Middle
East faces up to end to garment quotas in the US
By Feizal Samath in Dubai
Dubai - At the American Garment factory at Sharjah, about 25 km
from here, a few Sri Lankan workers dry clothes and chat while idling
in the small factory compound. There are no sounds of machines at
work.
Inside
the dimly lit corridors of the office a few people are at work,
some looking tired and dishevelled. "The (Indian) owner will
come back in a week and close the factory," said a Sri Lankan
administrative manager, who declined to be named. He said the factory
had progressively reduced the number of workers to 35 from Sri Lanka
from 50 earlier as costs were rising over revenues. Garment industry
sources in Dubai, the commercial hub of the United Arab Emirates,
said the factory had already closed down though workers were not
aware.
A
number of small factories like this one that hire Sri Lankan garment
workers are closing down rapidly as the Middle East's fledgling
garment industry - built on textile quotas concessions in the United
States about 15 years ago - struggles to cope with rising costs
and the phasing out of quotas in the US. The US quota regime ends
in December 2004, an issue that affects mostly small factories which
don't strictly adhere to labour compliance standards by US buyers
because of high costs involved in infrastructure development.
There
are some 3,000 workers from Sri Lanka in Dubai with unofficial estimates
of some 100,000 Sri Lankans, mostly women, in garment industries
across the UAE and the rest of the Middle East. On the other hand,
Jordan is preparing for a re-location of garment factories from
the UAE and other parts of the Middle East because of its special
affiliation to the US.
Jordan
is the only country in the region to be unaffected by US textile
quotas as it has special duty free and quota free access to the
United States. It has been attracting new garment investments due
to this special concession from the US, since the mid-1990s, because
of a peace pact between Jordan and US-backed Israel. More factories
are expected before the year's end.
"Our
factory has been relocated from Bahrain. The management is good
- they have transferred us to Jordan," said Parvan, a young
Bangladeshi woman speaking to The Sunday Times FT during a flight
to Amman from Dubai. Parvan's factory had mostly Sri Lankan workers,
a common phenomenon in most garment factories in the region.
Zarook
Ansar, General Manager at the American Jordanian Company for Apparel,
said Jordan though finding favour with garment firms seeking to
re-locate from elsewhere in the Gulf, was also feeling the uncertain
situation prevailing in the industry.
"This
year is going to be a big re-shuffle when the quotas ends. Factories
are finding their feet in the region not only because of the textile
quota issue but also because of a major threat coming from China,"

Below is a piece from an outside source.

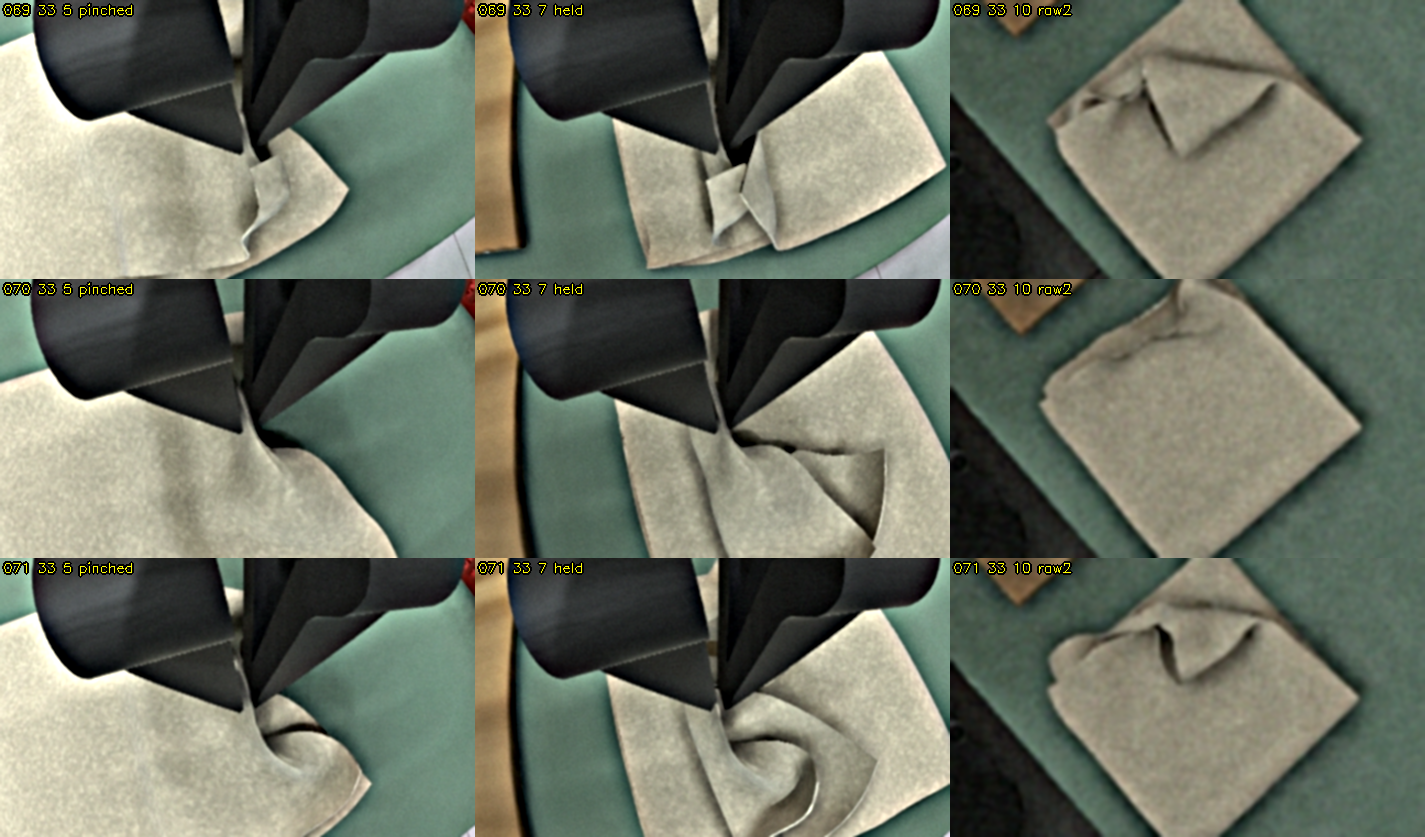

he said at his comfortable office at the Qualified Industrial Zone
(QIZ) in the Jordanian city of Irbid near the Iraqi border.
Ansar,
a Sri Lankan with wide industry experience in Madagascar, said China's
wages were three times lower than in Jordan posing a major challenge
to the garment industry here. The minimum wage here is US$ 125 per
month. Most of the garment workers in the Middle East are from Sri
Lanka while a majority of the factories are mainly to utilise US
quotas.
Saleh
Diabat, manager of two QIZ's including the one at Irbid, agrees
that the end to US quotas would be an incentive for other companies
to re-locate to Jordan. "Already we have seen a new wave of
investors from Turkey." Nandana J. Lokuwithana, a Sri Lankan
businessman having two garment factories and other interest at the
Sharjah Airport Free Zone, however believes stronger garment factories
will survive the change.
Lokuwithana,
in Dubai for the past 15 years, says Dubai may be better prepared
to face up to the end of textile quotas than Sri Lanka because of
higher productivity, speedier delivery of targets and less holidays.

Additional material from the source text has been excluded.